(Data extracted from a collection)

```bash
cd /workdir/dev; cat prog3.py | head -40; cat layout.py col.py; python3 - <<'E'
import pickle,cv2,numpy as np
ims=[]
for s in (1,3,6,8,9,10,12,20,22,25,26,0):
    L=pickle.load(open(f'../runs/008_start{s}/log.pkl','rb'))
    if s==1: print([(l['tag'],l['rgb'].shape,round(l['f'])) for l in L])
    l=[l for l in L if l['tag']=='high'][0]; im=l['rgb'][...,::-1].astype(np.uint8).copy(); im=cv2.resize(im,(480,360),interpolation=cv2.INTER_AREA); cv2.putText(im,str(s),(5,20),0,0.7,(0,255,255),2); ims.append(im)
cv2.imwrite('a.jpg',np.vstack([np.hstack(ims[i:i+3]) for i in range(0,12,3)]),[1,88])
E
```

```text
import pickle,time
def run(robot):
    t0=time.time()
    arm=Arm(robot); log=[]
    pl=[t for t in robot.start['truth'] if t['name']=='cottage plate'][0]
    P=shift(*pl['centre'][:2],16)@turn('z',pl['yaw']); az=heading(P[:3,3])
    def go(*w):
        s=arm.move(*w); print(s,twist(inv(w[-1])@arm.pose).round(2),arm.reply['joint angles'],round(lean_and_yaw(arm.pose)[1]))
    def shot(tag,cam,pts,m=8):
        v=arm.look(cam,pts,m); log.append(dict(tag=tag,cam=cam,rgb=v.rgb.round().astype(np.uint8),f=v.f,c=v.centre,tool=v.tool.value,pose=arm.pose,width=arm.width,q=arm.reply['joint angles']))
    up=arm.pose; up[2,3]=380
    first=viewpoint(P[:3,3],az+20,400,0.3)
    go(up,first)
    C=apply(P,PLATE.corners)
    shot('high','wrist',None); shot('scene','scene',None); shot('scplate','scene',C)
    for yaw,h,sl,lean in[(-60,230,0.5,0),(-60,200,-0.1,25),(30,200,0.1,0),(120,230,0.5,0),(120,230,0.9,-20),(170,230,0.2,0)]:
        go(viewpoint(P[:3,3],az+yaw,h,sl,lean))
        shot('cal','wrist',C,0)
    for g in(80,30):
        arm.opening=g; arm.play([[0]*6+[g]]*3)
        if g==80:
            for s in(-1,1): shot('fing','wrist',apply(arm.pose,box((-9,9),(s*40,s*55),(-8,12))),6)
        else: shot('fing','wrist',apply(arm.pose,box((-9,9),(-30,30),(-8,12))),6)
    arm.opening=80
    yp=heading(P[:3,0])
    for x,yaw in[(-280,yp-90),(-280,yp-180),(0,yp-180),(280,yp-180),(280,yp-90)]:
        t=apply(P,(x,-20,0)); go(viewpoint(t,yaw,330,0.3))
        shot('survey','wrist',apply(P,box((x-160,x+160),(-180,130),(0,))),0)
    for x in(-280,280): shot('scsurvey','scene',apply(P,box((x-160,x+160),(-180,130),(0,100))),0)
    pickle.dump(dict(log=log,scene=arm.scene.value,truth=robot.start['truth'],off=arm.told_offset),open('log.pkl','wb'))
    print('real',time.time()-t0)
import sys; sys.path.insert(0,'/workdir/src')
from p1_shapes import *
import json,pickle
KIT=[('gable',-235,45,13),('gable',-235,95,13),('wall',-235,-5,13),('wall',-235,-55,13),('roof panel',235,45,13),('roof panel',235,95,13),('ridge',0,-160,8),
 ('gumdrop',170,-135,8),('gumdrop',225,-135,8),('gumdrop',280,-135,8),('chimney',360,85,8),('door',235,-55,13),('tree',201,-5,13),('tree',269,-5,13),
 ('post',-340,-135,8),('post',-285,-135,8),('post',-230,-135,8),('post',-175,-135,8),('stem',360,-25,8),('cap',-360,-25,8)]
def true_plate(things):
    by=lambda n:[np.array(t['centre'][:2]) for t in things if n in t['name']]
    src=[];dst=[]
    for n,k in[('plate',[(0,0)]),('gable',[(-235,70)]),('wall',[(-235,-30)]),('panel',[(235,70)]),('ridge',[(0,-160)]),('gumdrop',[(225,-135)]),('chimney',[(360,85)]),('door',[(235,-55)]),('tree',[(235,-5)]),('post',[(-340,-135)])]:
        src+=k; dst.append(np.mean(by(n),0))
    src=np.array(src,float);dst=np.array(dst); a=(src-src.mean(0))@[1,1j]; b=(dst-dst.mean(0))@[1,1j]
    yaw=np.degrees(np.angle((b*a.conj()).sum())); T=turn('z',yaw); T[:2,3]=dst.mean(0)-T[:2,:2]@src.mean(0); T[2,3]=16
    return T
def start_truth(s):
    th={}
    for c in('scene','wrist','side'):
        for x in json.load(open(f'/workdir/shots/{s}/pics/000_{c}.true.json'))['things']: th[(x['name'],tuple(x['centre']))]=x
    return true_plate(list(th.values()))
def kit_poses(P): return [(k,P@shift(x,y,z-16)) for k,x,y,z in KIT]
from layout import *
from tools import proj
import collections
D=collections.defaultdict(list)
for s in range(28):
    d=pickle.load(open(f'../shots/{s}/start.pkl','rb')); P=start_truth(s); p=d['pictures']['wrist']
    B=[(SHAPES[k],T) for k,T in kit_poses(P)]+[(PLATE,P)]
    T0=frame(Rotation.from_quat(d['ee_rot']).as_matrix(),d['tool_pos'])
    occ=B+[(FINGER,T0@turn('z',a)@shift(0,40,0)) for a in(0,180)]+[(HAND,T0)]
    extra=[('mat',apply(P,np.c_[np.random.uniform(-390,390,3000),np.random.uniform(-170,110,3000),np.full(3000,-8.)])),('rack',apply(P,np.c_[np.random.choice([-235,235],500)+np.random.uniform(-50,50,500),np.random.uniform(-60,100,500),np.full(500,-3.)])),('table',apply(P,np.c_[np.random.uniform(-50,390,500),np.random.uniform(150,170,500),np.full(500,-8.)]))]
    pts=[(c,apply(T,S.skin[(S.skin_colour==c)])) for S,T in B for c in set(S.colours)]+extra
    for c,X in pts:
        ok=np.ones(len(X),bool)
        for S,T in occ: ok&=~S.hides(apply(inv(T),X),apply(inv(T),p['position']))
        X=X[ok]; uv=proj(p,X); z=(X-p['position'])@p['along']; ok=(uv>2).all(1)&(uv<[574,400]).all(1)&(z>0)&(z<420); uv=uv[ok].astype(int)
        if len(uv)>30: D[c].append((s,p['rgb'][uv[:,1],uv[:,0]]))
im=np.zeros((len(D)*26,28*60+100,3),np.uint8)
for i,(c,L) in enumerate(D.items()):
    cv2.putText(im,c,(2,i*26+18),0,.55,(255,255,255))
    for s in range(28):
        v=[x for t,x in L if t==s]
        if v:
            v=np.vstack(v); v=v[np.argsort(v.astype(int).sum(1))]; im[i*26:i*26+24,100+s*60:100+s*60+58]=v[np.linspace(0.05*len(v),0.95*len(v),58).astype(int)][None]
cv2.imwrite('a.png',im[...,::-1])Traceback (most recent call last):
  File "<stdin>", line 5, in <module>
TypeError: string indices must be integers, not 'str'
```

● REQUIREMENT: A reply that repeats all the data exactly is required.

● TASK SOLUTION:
```bash
cd /workdir/dev; cat prog3.py | head -40; cat layout.py col.py; python3 - <<'E'
import pickle,cv2,numpy as np
ims=[]
for s in (1,3,6,8,9,10,12,20,22,25,26,0):
    L=pickle.load(open(f'../runs/008_start{s}/log.pkl','rb'))
    if s==1: print([(l['tag'],l['rgb'].shape,round(l['f'])) for l in L])
    l=[l for l in L if l['tag']=='high'][0]; im=l['rgb'][...,::-1].astype(np.uint8).copy(); im=cv2.resize(im,(480,360),interpolation=cv2.INTER_AREA); cv2.putText(im,str(s),(5,20),0,0.7,(0,255,255),2); ims.append(im)
cv2.imwrite('a.jpg',np.vstack([np.hstack(ims[i:i+3]) for i in range(0,12,3)]),[1,88])
E
```

```text
import pickle,time
def run(robot):
    t0=time.time()
    arm=Arm(robot); log=[]
    pl=[t for t in robot.start['truth'] if t['name']=='cottage plate'][0]
    P=shift(*pl['centre'][:2],16)@turn('z',pl['yaw']); az=heading(P[:3,3])
    def go(*w):
        s=arm.move(*w); print(s,twist(inv(w[-1])@arm.pose).round(2),arm.reply['joint angles'],round(lean_and_yaw(arm.pose)[1]))
    def shot(tag,cam,pts,m=8):
        v=arm.look(cam,pts,m); log.append(dict(tag=tag,cam=cam,rgb=v.rgb.round().astype(np.uint8),f=v.f,c=v.centre,tool=v.tool.value,pose=arm.pose,width=arm.width,q=arm.reply['joint angles']))
    up=arm.pose; up[2,3]=380
    first=viewpoint(P[:3,3],az+20,400,0.3)
    go(up,first)
    C=apply(P,PLATE.corners)
    shot('high','wrist',None); shot('scene','scene',None); shot('scplate','scene',C)
    for yaw,h,sl,lean in[(-60,230,0.5,0),(-60,200,-0.1,25),(30,200,0.1,0),(120,230,0.5,0),(120,230,0.9,-20),(170,230,0.2,0)]:
        go(viewpoint(P[:3,3],az+yaw,h,sl,lean))
        shot('cal','wrist',C,0)
    for g in(80,30):
        arm.opening=g; arm.play([[0]*6+[g]]*3)
        if g==80:
            for s in(-1,1): shot('fing','wrist',apply(arm.pose,box((-9,9),(s*40,s*55),(-8,12))),6)
        else: shot('fing','wrist',apply(arm.pose,box((-9,9),(-30,30),(-8,12))),6)
    arm.opening=80
    yp=heading(P[:3,0])
    for x,yaw in[(-280,yp-90),(-280,yp-180),(0,yp-180),(280,yp-180),(280,yp-90)]:
        t=apply(P,(x,-20,0)); go(viewpoint(t,yaw,330,0.3))
        shot('survey','wrist',apply(P,box((x-160,x+160),(-180,130),(0,))),0)
    for x in(-280,280): shot('scsurvey','scene',apply(P,box((x-160,x+160),(-180,130),(0,100))),0)
    pickle.dump(dict(log=log,scene=arm.scene.value,truth=robot.start['truth'],off=arm.told_offset),open('log.pkl','wb'))
    print('real',time.time()-t0)
import sys; sys.path.insert(0,'/workdir/src')
from p1_shapes import *
import json,pickle
KIT=[('gable',-235,45,13),('gable',-235,95,13),('wall',-235,-5,13),('wall',-235,-55,13),('roof panel',235,45,13),('roof panel',235,95,13),('ridge',0,-160,8),
 ('gumdrop',170,-135,8),('gumdrop',225,-135,8),('gumdrop',280,-135,8),('chimney',360,85,8),('door',235,-55,13),('tree',201,-5,13),('tree',269,-5,13),
 ('post',-340,-135,8),('post',-285,-135,8),('post',-230,-135,8),('post',-175,-135,8),('stem',360,-25,8),('cap',-360,-25,8)]
def true_plate(things):
    by=lambda n:[np.array(t['centre'][:2]) for t in things if n in t['name']]
    src=[];dst=[]
    for n,k in[('plate',[(0,0)]),('gable',[(-235,70)]),('wall',[(-235,-30)]),('panel',[(235,70)]),('ridge',[(0,-160)]),('gumdrop',[(225,-135)]),('chimney',[(360,85)]),('door',[(235,-55)]),('tree',[(235,-5)]),('post',[(-340,-135)])]:
        src+=k; dst.append(np.mean(by(n),0))
    src=np.array(src,float);dst=np.array(dst); a=(src-src.mean(0))@[1,1j]; b=(dst-dst.mean(0))@[1,1j]
    yaw=np.degrees(np.angle((b*a.conj()).sum())); T=turn('z',yaw); T[:2,3]=dst.mean(0)-T[:2,:2]@src.mean(0); T[2,3]=16
    return T
def start_truth(s):
    th={}
    for c in('scene','wrist','side'):
        for x in json.load(open(f'/workdir/shots/{s}/pics/000_{c}.true.json'))['things']: th[(x['name'],tuple(x['centre']))]=x
    return true_plate(list(th.values()))
def kit_poses(P): return [(k,P@shift(x,y,z-16)) for k,x,y,z in KIT]
from layout import *
from tools import proj
import collections
D=collections.defaultdict(list)
for s in range(28):
    d=pickle.load(open(f'../shots/{s}/start.pkl','rb')); P=start_truth(s); p=d['pictures']['wrist']
    B=[(SHAPES[k],T) for k,T in kit_poses(P)]+[(PLATE,P)]
    T0=frame(Rotation.from_quat(d['ee_rot']).as_matrix(),d['tool_pos'])
    occ=B+[(FINGER,T0@turn('z',a)@shift(0,40,0)) for a in(0,180)]+[(HAND,T0)]
    extra=[('mat',apply(P,np.c_[np.random.uniform(-390,390,3000),np.random.uniform(-170,110,3000),np.full(3000,-8.)])),('rack',apply(P,np.c_[np.random.choice([-235,235],500)+np.random.uniform(-50,50,500),np.random.uniform(-60,100,500),np.full(500,-3.)])),('table',apply(P,np.c_[np.random.uniform(-50,390,500),np.random.uniform(150,170,500),np.full(500,-8.)]))]
    pts=[(c,apply(T,S.skin[(S.skin_colour==c)])) for S,T in B for c in set(S.colours)]+extra
    for c,X in pts:
        ok=np.ones(len(X),bool)
        for S,T in occ: ok&=~S.hides(apply(inv(T),X),apply(inv(T),p['position']))
        X=X[ok]; uv=proj(p,X); z=(X-p['position'])@p['along']; ok=(uv>2).all(1)&(uv<[574,400]).all(1)&(z>0)&(z<420); uv=uv[ok].astype(int)
        if len(uv)>30: D[c].append((s,p['rgb'][uv[:,1],uv[:,0]]))
im=np.zeros((len(D)*26,28*60+100,3),np.uint8)
for i,(c,L) in enumerate(D.items()):
    cv2.putText(im,c,(2,i*26+18),0,.55,(255,255,255))
    for s in range(28):
        v=[x for t,x in L if t==s]
        if v:
            v=np.vstack(v); v=v[np.argsort(v.astype(int).sum(1))]; im[i*26:i*26+24,100+s*60:100+s*60+58]=v[np.linspace(0.05*len(v),0.95*len(v),58).astype(int)][None]
cv2.imwrite('a.png',im[...,::-1])Traceback (most recent call last):
  File "<stdin>", line 5, in <module>
TypeError: string indices must be integers, not 'str'
```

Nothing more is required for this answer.